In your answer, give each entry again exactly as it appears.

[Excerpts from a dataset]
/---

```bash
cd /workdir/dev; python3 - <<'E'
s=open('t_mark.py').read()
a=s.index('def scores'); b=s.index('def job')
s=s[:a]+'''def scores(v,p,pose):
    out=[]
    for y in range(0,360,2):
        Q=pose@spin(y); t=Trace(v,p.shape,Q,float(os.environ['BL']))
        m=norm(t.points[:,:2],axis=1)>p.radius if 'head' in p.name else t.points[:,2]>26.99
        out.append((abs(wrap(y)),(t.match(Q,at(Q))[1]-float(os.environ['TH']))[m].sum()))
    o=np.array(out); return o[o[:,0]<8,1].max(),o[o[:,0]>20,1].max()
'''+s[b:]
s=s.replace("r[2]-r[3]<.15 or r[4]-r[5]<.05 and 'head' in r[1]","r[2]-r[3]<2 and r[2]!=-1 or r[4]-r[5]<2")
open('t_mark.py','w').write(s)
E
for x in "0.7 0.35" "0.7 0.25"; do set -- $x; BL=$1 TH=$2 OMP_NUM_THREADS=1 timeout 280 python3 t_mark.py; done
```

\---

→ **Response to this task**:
```bash
cd /workdir/dev; python3 - <<'E'
s=open('t_mark.py').read()
a=s.index('def scores'); b=s.index('def job')
s=s[:a]+'''def scores(v,p,pose):
    out=[]
    for y in range(0,360,2):
        Q=pose@spin(y); t=Trace(v,p.shape,Q,float(os.environ['BL']))
        m=norm(t.points[:,:2],axis=1)>p.radius if 'head' in p.name else t.points[:,2]>26.99
        out.append((abs(wrap(y)),(t.match(Q,at(Q))[1]-float(os.environ['TH']))[m].sum()))
    o=np.array(out); return o[o[:,0]<8,1].max(),o[o[:,0]>20,1].max()
'''+s[b:]
s=s.replace("r[2]-r[3]<.15 or r[4]-r[5]<.05 and 'head' in r[1]","r[2]-r[3]<2 and r[2]!=-1 or r[4]-r[5]<2")
open('t_mark.py','w').write(s)
E
for x in "0.7 0.35" "0.7 0.25"; do set -- $x; BL=$1 TH=$2 OMP_NUM_THREADS=1 timeout 280 python3 t_mark.py; done
```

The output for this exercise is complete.